Let me pause here to note that had the scenes allegedly from inside the “Transit Hub” been replicated at, say, a protest against excessive immigration, the Irish media would presently be on day two of a five-alarm panic about far-right violence and terrorism. As it is, overt violence inside one of these centres makes no more than a minor column on page 15 of the average Irish newspaper, if it makes the paper at all. No room, you see. The Media is Full….. of Paschal.

But in any case, it is worth underlining the ever present double standard: Violence from one group of people is a minor incident which the Gardai have under control and is an isolated and regrettable incident barely worth discussing. But violence from or involving another group (think back to that lockdown protest, at which there were scuffles, in March 2021) is evidence of the rise of violent right wing extremism, necessitating at minimum an RTE Prime Time special.

In truth, both incidents were (or in the case of Citiwest, appear to have been) fairly minor. But the incident in Citiwest should really be a warning sign, and raise serious questions about Irish policy.

Insofar as we can tell, Irish immigration policy, and accommodation policy, takes no account of obvious differences in the types of migrant which might be accommodated in various facilities. Gript has learned, for example, of cases where homosexual men, fleeing alleged persecution in their home countries, have been accommodated with deeply conservative people from cultures where homosexuality is also frowned upon, but who are fleeing for allegedly different reasons, like war or sectarian persecution. Once they get to Ireland, the gay people are then accommodated, in many instances, with people who have a deep cultural and religious hostility to homosexuality. That is just one example.

Ironically, a country which celebrates diversity until the cows come home appears to take no account whatever of diversity between migrant groups. The one and only diversity that seems to matter is between Irish people, and everyone else. This is an attitude that has been imported from other countries which have gone down this road, and ended up – Paris being the classic example – with racially distinct and often mutually hostile ghettos.

This underlines a concern that many people have, and they should not feel racist for articulating it: That this policy of mass immigration (which is what it now is) is not only unlimited, but directionless. There is no vision at all for how many of these distinct and diverse groups will integrate and cope with a society that is often radically different from the one that they have left. If European experience is replicated here, then some of these groups will, in time, react to Irish society with utter hostility. One need only look at the experiences of France and Belgium, respectively, with their ongoing problems with Islamist Terrorism, to see that problem in action.

There is a fantasy in Ireland, or at least in the higher echelons of state, that all of those accommodated like cattle in “migrant transport hubs” will emerge as grateful and productive demographics in Irish society. Ironically, there is also an idea that we have an obligation to treat them better than many Irish emigrants were treated when they went abroad.

I come back, once more, to RTE platforming the convicted killer Steo Wall, with his song “more blacks, more dogs, more Irish”. That song is intended to convey to us that Irish people, in the past, often suffered horrific discrimination and abuse in the societies they emigrated to. “We are better than that”, the song is supposed to tell us.
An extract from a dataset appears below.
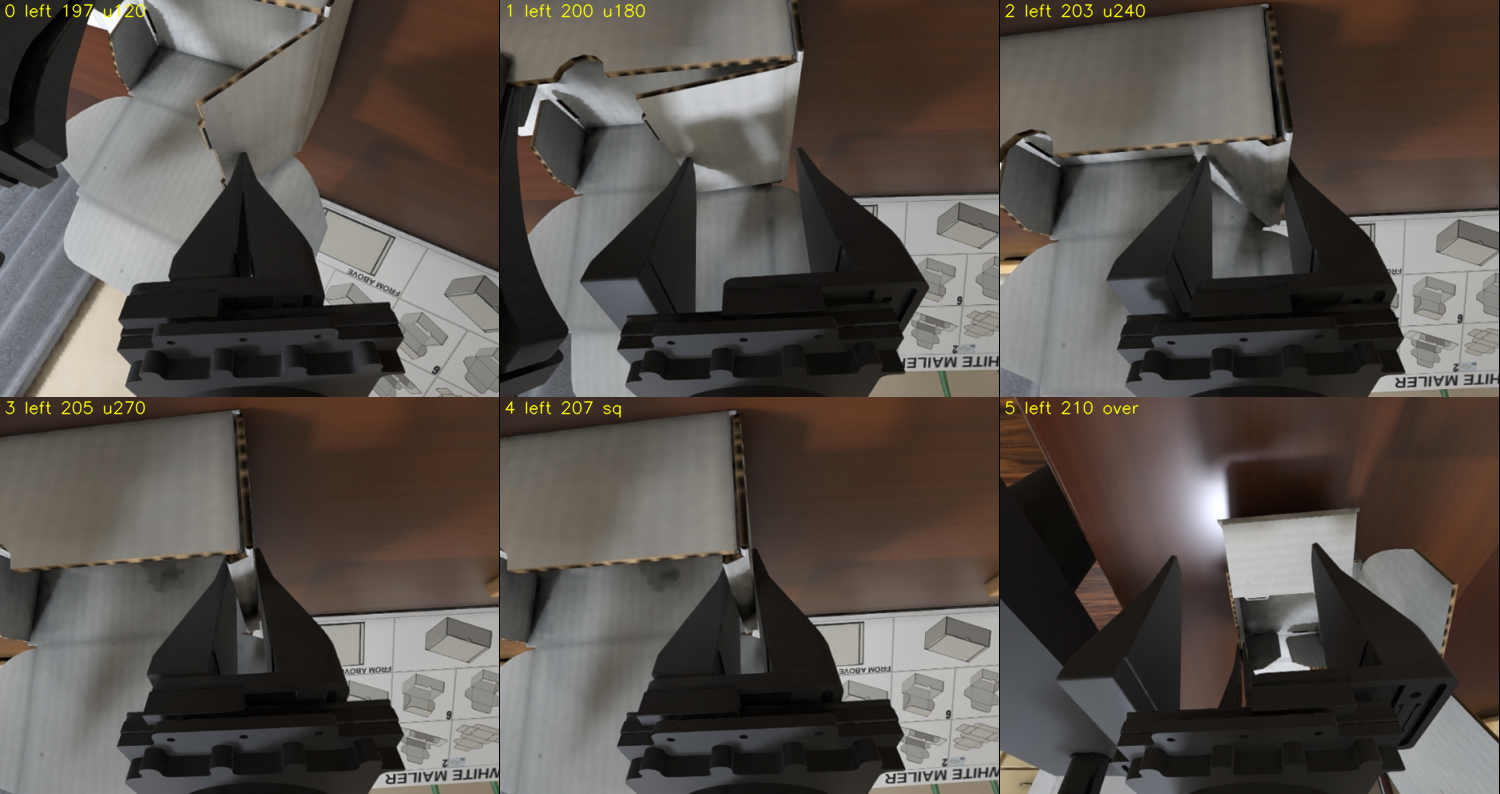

But are we? (And by we, I mean, the Irish State)

Are we not, after all, accommodating people in effective ghettos already? Are we not insulting them, by treating them all the same, and taking no account of their differences? Are people who spend months or years in direct provision, with nothing, really going to emerge in twenty years telling their children stories of how well they were treated when they first arrived in Ireland?

I confess myself sceptical. I think we are importing people who will, in time, come to deeply resent us, and hold to their own myths about the treatment they received at the hands of the Irish state. I doubt sorely that they will see us as our friends.

We are repeating mistakes that have been made by other countries before us. But it cannot be talked about, or debated. Not when Paschal Donohoe might have under-declared a donation by two hundred and thirty four euros.

And twenty cents.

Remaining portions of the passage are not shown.